Проведя все детство в скитаниях по крупным и мелким городам и без настоящего дома, она мечтала о собственном угле. И Мод была права: ей хотелось обзавестись семьей. Как хорошо было бы иметь мужа и детей, людей, на которых она могла бы рассчитывать и которых могла бы одаривать своим вниманием и теплом! Больше того: в тайном уголке ее сердца пряталась мечта о любви – о мужчине, который бы берег и лелеял ее.
Но все это только мечты.
Перед ее мысленным взором невольно возникло лицо Тони Уайверна: его дразнящая улыбка и завораживающие синие глаза. По коже пробежал ток, похожий на дуновение теплого ветерка, а сердце учащенно забилось при одном только воспоминании об этом мужчине.
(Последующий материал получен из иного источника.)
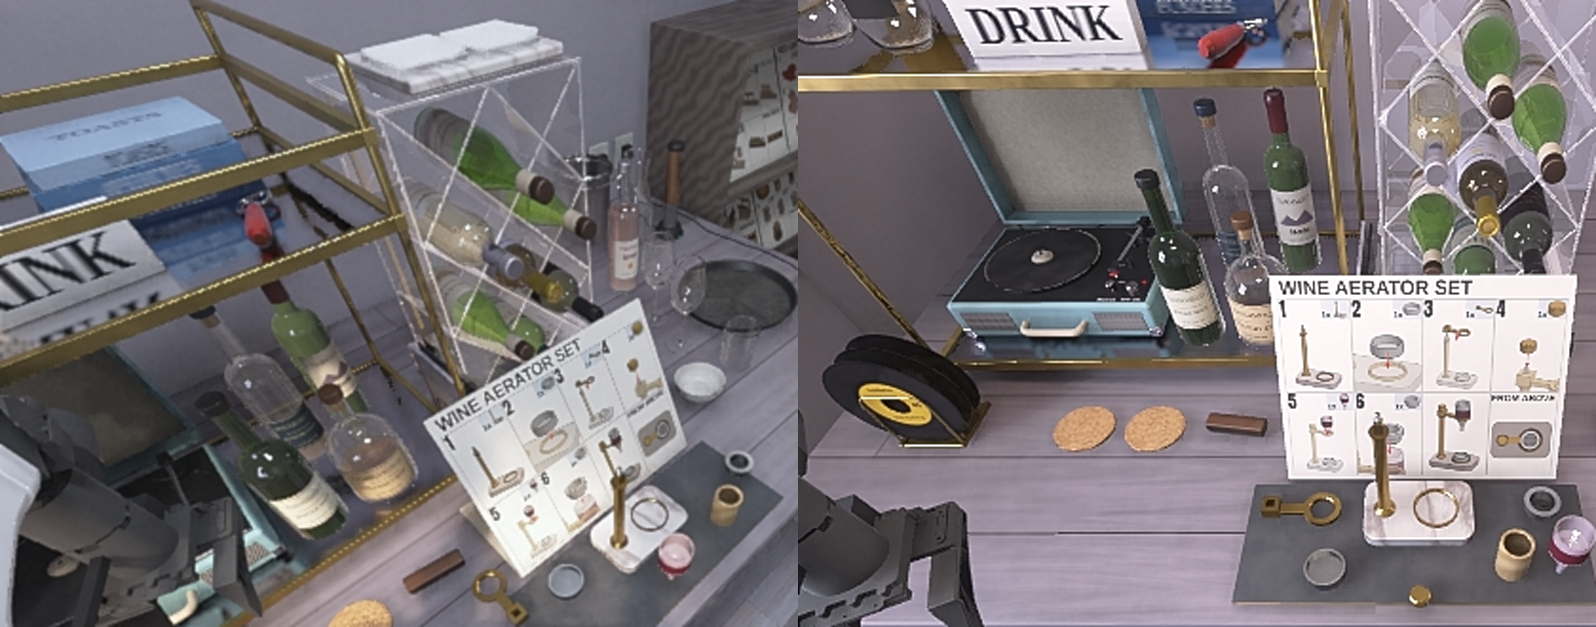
После того как он столь бесцеремонно обращался с ней этой ночью, ей следовало бы кипеть гневом, оскорбляться чрезмерной вольностью его поведения, а она почему-то испытывала совершенно иные чувства!
«Какая я дурочка!» – подумала Габриэла. Ведь она прекрасно понимала, с каким повесой столкнулась. Хотя ее знакомство с Уайверном было очень коротким, она не сомневалась в том, что он из тех, кто любит женщин, ценит то наслаждение, которое может дарить их красота и их тело. Она почувствовала, что он непостоянен, любит флиртовать и легко переходить от одной красотки к другой, не задерживаясь, чтобы не попасть в силки какой-то чрезмерно предприимчивой особы. Тем не менее, если бы какой-нибудь женщине удалось его перехитрить и захватить целиком его внимание, а потом и добиться его любви, такая счастливица получила бы бесценное сокровище. Не зря же народная мудрость гласит, что исправившиеся повесы становятся самыми хорошими мужьями.
Однако перевоспитанием Уайверна пусть занимается какая-нибудь другая женщина – тем более что они вряд ли снова встретятся. Вздохнув, она снова посмотрела на Мод.
– Прими предложение лорда Пендрагона, дитя. Не будь такой дурочкой, какой оказалась я.
Габриэла недоуменно нахмурилась:
– О чем ты?
Мод вздохнула – и лицо у нее вдруг стало усталым и немолодым: в уголках губ пролегли морщинки. Ей было уже под сорок, и хотя она по-прежнему оставалась красивой женщиной, время, тяжелый труд и бедность уже подтачивали ее силы.
– Я о том, – ответила Мод, – что в твоем возрасте у меня был выбор. Я могла остаться у родителей на ферме и выйти замуж за кого-то из соседских парней – или убежать и стать актрисой. Я мечтала о приключениях и отправилась странствовать. Сначала было весело и хорошо. Я наслаждалась вниманием и славой, красивыми платьями и сверкающими безделушками, которыми одаривали меня богатые любовники. Думаю, то же можно было сказать и о твоей матери в период ее расцвета. По крайней мере, перед тем как она познакомилась с Мидлтоном. Думаю, после него она редко оступалась.